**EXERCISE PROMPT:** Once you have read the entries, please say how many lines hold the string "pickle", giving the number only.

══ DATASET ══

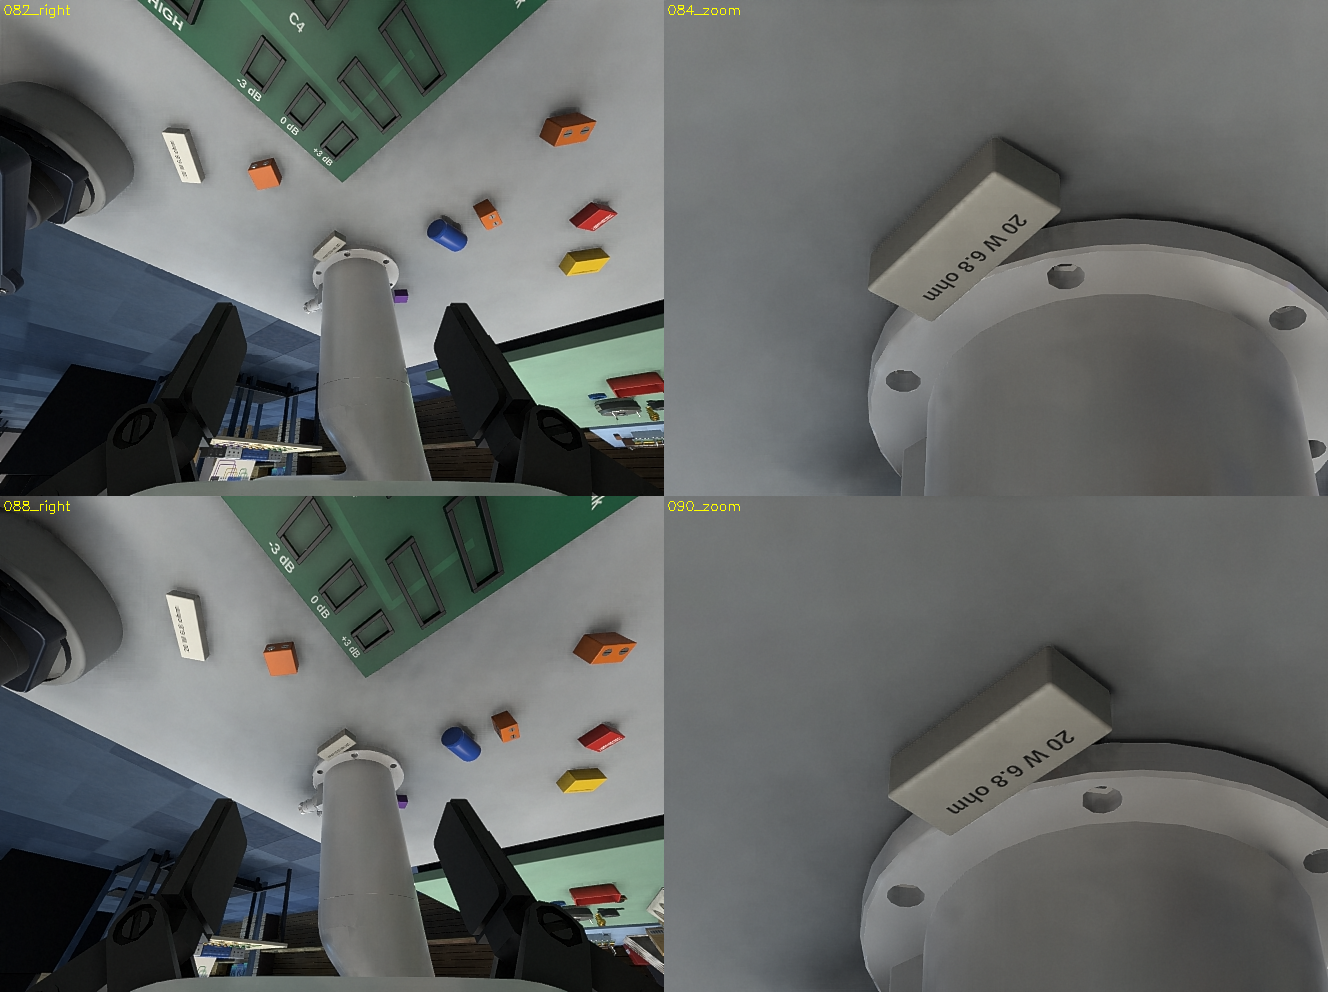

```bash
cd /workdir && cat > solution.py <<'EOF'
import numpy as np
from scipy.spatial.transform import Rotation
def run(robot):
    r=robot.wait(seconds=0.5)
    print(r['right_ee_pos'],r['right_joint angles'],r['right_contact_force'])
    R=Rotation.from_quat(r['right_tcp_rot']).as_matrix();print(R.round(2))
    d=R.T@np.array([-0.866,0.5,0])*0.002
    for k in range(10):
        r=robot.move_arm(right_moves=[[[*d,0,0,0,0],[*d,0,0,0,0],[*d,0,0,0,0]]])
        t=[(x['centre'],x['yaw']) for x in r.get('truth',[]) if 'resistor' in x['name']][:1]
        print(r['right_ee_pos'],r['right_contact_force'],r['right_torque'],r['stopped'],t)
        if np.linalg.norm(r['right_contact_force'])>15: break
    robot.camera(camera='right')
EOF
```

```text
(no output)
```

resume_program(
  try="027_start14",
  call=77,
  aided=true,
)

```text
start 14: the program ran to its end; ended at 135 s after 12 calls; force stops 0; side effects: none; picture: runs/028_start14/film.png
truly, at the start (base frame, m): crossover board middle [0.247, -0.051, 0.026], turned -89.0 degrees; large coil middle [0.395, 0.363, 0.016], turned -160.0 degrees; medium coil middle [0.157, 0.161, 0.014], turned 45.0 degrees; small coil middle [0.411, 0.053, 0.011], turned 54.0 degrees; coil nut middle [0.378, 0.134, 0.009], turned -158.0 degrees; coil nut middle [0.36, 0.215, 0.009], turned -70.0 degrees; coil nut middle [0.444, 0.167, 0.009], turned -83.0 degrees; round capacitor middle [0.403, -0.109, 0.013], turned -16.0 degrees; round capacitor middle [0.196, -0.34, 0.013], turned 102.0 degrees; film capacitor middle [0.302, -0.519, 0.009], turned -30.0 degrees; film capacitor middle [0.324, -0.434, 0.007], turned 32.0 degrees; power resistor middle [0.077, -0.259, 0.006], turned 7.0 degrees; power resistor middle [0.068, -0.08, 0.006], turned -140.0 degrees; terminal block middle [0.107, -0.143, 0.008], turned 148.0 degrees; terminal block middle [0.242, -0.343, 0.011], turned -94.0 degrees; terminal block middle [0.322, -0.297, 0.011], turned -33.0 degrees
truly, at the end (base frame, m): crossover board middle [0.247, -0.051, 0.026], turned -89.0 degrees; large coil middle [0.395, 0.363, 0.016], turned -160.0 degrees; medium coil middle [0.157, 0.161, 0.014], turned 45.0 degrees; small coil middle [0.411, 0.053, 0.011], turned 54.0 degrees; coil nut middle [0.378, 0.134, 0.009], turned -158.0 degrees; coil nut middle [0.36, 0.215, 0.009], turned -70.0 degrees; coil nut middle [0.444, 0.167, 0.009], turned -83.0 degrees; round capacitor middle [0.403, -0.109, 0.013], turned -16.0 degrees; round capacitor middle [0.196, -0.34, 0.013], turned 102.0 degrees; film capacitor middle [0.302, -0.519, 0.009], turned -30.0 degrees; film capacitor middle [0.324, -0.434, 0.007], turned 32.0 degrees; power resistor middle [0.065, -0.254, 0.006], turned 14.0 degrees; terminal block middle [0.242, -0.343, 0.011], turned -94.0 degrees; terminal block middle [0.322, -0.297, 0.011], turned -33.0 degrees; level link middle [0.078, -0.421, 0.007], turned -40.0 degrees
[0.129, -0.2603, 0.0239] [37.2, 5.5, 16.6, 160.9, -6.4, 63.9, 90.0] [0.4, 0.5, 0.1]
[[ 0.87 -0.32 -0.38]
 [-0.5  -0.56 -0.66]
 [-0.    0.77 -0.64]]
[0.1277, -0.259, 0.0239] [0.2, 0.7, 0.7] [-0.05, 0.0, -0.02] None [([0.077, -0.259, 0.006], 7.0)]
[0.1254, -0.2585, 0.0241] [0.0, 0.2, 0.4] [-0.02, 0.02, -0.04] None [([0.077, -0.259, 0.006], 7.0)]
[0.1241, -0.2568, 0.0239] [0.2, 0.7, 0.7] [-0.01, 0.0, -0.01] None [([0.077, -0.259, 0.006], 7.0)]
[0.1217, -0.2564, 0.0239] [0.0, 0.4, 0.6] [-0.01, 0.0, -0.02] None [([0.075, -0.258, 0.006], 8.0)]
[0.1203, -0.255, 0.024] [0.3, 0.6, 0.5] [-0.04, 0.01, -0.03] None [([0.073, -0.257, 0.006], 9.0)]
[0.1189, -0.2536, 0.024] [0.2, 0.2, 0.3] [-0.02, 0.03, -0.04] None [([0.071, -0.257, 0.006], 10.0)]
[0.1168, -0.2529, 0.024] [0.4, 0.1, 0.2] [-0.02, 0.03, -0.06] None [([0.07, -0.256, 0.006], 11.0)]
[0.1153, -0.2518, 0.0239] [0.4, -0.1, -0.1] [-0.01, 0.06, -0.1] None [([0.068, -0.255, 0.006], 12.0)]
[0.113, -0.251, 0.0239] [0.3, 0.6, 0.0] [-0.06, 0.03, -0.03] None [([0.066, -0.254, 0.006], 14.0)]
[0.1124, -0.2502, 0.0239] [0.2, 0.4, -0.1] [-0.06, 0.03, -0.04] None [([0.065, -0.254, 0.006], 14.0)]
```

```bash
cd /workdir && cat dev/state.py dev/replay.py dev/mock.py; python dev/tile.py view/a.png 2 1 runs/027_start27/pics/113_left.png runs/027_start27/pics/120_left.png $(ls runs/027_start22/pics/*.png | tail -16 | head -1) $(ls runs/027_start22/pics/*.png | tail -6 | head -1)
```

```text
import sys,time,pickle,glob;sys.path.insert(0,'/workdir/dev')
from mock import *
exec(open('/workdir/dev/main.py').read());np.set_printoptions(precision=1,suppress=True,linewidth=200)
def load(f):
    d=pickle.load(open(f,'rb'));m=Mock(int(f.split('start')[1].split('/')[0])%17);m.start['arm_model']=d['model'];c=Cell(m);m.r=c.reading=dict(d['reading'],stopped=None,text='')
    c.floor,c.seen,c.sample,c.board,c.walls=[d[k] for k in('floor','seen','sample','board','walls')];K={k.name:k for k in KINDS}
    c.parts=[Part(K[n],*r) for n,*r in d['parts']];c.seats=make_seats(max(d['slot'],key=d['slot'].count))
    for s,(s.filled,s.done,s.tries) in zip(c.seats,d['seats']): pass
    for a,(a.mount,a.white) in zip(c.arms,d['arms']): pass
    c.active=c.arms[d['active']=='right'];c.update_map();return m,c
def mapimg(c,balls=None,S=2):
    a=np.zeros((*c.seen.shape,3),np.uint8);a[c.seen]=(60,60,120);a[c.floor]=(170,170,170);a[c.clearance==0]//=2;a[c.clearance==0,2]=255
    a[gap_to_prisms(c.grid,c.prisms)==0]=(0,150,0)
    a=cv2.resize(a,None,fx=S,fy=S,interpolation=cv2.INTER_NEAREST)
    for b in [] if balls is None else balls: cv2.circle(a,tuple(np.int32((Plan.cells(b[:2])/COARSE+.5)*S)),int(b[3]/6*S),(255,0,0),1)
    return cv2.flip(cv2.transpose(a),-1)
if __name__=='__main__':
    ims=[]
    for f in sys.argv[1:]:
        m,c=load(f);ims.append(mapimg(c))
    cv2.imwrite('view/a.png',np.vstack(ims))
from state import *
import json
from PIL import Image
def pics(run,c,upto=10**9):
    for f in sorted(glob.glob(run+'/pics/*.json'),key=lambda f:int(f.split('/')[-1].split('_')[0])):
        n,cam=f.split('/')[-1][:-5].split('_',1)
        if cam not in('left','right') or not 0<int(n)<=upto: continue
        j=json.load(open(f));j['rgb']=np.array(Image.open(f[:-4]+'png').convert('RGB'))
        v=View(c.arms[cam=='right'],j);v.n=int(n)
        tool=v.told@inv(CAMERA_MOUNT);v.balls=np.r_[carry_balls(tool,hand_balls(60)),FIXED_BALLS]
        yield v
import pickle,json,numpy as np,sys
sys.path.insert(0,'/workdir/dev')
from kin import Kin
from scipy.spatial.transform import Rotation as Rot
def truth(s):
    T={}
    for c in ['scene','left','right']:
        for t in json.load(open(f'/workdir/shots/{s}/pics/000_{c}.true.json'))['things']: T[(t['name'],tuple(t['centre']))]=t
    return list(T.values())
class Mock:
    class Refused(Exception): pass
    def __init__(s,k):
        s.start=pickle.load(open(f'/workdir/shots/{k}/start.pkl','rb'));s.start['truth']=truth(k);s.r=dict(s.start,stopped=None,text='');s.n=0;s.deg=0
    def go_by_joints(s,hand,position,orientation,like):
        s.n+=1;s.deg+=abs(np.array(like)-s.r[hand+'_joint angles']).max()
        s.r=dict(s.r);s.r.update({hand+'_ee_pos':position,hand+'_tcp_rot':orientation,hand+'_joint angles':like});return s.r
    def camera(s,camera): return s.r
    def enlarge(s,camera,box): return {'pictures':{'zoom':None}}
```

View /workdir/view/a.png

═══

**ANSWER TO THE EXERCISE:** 4